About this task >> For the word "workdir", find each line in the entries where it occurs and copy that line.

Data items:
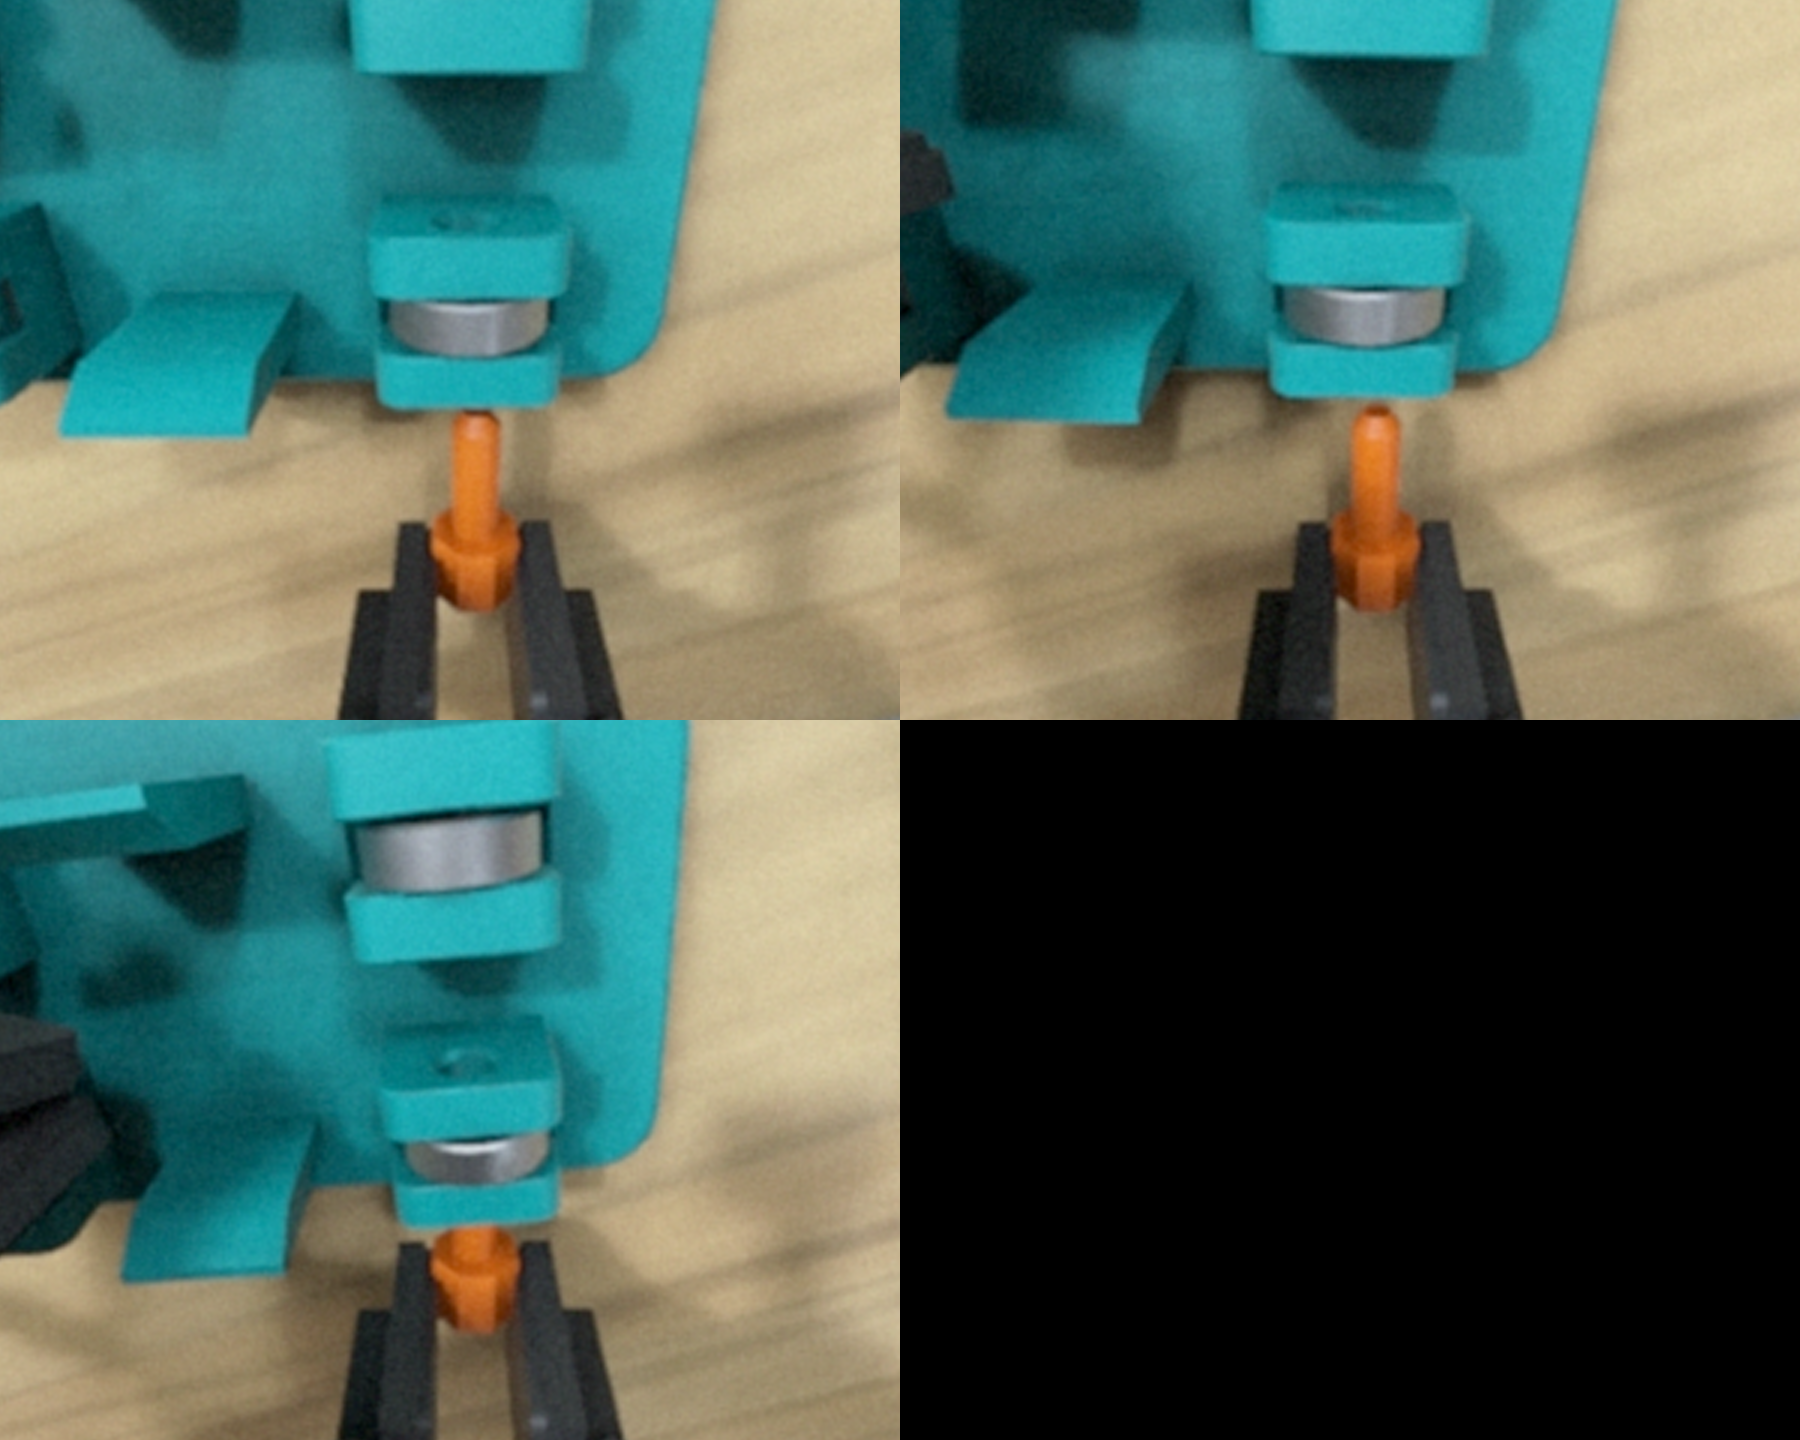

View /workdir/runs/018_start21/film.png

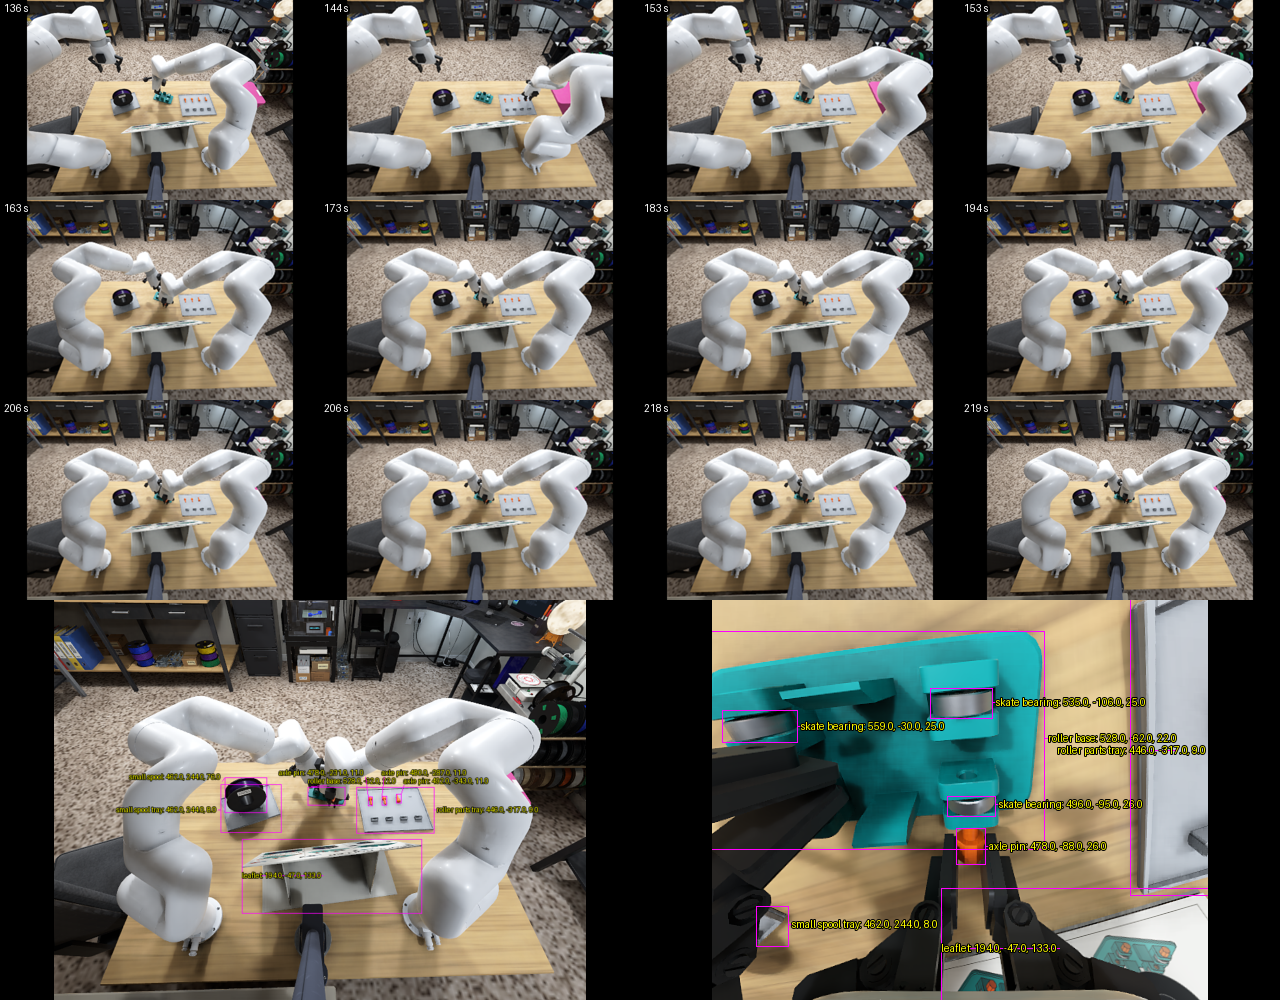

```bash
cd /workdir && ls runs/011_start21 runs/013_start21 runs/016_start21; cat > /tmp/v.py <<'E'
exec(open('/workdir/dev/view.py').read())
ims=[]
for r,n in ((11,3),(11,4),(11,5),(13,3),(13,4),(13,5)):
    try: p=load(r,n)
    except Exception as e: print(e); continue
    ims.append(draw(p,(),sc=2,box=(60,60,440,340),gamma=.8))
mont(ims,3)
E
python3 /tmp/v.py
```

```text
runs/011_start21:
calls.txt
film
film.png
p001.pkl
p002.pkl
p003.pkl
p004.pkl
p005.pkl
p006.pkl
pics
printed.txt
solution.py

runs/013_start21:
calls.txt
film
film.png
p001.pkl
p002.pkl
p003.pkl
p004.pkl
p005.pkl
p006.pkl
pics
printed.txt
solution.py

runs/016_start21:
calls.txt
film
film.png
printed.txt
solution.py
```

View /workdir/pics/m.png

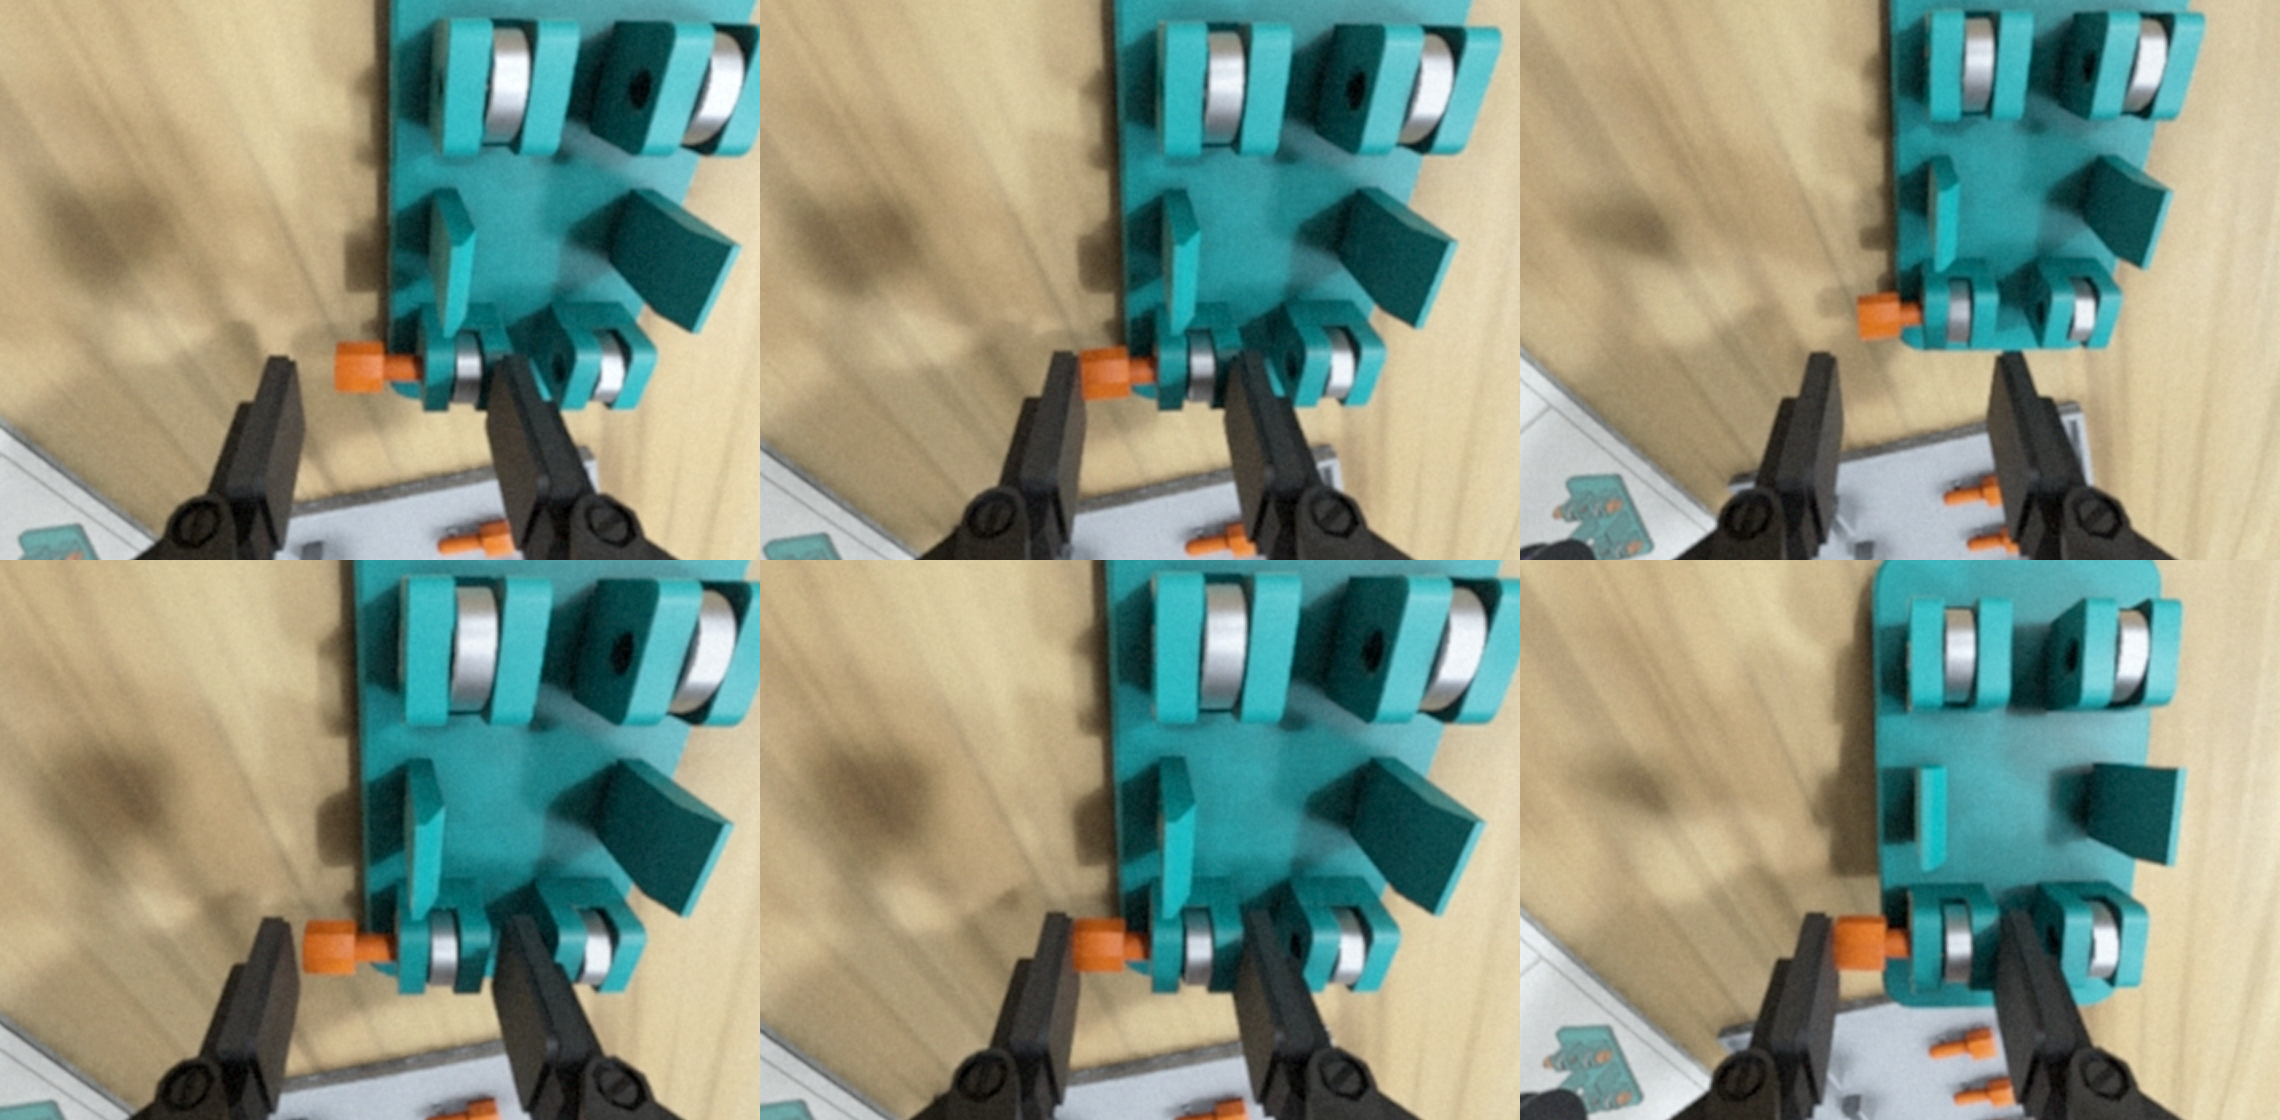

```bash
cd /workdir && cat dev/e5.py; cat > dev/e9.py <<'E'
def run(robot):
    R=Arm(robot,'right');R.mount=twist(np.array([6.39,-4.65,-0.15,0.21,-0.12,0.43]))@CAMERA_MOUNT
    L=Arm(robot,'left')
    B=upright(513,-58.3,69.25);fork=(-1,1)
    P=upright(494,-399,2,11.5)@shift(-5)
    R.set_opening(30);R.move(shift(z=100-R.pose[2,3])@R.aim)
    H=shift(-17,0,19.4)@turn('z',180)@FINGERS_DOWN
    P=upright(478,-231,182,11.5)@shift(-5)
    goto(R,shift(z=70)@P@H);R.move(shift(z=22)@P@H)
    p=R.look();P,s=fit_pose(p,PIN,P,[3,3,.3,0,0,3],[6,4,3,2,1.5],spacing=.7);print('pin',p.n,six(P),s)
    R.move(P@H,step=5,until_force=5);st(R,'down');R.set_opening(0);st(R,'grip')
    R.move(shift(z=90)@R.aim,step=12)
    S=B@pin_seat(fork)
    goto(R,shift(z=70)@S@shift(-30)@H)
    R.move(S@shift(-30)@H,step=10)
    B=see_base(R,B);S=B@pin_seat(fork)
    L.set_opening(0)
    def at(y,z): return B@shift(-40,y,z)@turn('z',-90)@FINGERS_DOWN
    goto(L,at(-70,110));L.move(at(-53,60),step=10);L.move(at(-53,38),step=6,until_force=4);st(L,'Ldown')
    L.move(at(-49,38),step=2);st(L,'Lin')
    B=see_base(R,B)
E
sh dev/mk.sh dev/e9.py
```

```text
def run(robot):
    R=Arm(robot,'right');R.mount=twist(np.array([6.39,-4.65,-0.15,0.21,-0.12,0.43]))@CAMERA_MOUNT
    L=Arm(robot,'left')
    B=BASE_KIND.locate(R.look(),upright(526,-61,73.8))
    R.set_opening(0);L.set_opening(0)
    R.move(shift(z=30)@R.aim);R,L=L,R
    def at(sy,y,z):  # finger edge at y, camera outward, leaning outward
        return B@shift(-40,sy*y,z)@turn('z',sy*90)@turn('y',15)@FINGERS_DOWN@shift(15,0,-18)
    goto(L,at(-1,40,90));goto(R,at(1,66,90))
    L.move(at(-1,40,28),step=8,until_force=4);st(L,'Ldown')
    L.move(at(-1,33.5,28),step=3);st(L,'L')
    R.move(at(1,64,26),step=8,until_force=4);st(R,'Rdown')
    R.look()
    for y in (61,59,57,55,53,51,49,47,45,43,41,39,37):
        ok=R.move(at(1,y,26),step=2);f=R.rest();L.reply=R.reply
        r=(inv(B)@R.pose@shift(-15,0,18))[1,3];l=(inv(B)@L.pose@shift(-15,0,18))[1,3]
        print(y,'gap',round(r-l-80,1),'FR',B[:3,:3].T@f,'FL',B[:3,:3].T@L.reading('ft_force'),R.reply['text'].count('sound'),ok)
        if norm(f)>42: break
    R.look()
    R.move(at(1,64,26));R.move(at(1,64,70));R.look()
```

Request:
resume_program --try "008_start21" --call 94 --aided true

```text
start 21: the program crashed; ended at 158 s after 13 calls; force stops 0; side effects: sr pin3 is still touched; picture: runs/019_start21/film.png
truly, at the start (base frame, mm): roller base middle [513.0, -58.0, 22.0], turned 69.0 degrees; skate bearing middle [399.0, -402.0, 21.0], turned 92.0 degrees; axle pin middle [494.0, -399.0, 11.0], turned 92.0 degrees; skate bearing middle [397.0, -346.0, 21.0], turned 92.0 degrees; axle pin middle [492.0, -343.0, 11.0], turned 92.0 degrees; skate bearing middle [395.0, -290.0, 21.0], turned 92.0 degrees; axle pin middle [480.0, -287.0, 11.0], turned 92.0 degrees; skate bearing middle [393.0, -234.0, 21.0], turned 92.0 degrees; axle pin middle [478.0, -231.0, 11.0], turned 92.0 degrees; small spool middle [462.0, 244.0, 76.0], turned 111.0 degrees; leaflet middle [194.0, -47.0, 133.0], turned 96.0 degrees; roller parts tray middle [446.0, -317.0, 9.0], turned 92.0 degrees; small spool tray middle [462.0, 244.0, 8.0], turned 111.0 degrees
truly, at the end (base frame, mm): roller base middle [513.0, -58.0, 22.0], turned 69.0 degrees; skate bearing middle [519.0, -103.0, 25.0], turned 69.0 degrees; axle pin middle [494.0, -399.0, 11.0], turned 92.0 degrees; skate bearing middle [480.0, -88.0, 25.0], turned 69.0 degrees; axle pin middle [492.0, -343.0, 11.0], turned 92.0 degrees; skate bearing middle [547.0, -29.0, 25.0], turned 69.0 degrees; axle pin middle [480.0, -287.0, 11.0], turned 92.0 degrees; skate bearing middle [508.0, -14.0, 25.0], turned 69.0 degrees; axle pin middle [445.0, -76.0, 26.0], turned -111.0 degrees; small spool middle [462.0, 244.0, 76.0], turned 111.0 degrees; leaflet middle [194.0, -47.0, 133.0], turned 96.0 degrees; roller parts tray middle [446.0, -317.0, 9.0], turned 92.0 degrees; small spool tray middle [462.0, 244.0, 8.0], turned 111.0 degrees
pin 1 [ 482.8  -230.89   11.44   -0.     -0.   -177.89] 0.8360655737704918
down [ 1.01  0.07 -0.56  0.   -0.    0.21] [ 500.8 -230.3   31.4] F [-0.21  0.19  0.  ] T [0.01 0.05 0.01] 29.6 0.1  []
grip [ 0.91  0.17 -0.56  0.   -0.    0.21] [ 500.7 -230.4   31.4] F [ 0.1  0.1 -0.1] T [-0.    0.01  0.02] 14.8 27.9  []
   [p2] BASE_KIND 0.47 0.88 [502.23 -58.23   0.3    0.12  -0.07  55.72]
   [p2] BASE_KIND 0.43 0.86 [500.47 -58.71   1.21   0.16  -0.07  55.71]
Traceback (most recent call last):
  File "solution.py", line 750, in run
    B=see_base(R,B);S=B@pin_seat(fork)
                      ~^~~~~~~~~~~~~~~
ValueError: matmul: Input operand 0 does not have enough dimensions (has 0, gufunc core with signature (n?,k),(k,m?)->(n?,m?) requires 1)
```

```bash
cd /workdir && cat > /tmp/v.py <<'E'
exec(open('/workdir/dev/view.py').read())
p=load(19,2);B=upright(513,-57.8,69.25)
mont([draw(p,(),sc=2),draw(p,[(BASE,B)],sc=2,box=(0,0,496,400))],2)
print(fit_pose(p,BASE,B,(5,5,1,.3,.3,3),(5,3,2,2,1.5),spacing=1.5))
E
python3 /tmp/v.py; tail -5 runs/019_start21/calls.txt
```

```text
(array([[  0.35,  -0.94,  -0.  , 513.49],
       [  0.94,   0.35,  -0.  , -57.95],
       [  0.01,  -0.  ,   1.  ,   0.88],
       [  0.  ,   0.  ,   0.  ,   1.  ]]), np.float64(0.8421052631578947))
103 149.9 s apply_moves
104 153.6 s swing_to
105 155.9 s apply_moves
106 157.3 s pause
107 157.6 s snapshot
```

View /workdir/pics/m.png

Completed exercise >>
View /workdir/runs/018_start21/film.png
cd /workdir && ls runs/011_start21 runs/013_start21 runs/016_start21; cat > /tmp/v.py <<'E'
exec(open('/workdir/dev/view.py').read())
View /workdir/pics/m.png
cd /workdir && cat dev/e5.py; cat > dev/e9.py <<'E'
cd /workdir && cat > /tmp/v.py <<'E'
exec(open('/workdir/dev/view.py').read())
View /workdir/pics/m.png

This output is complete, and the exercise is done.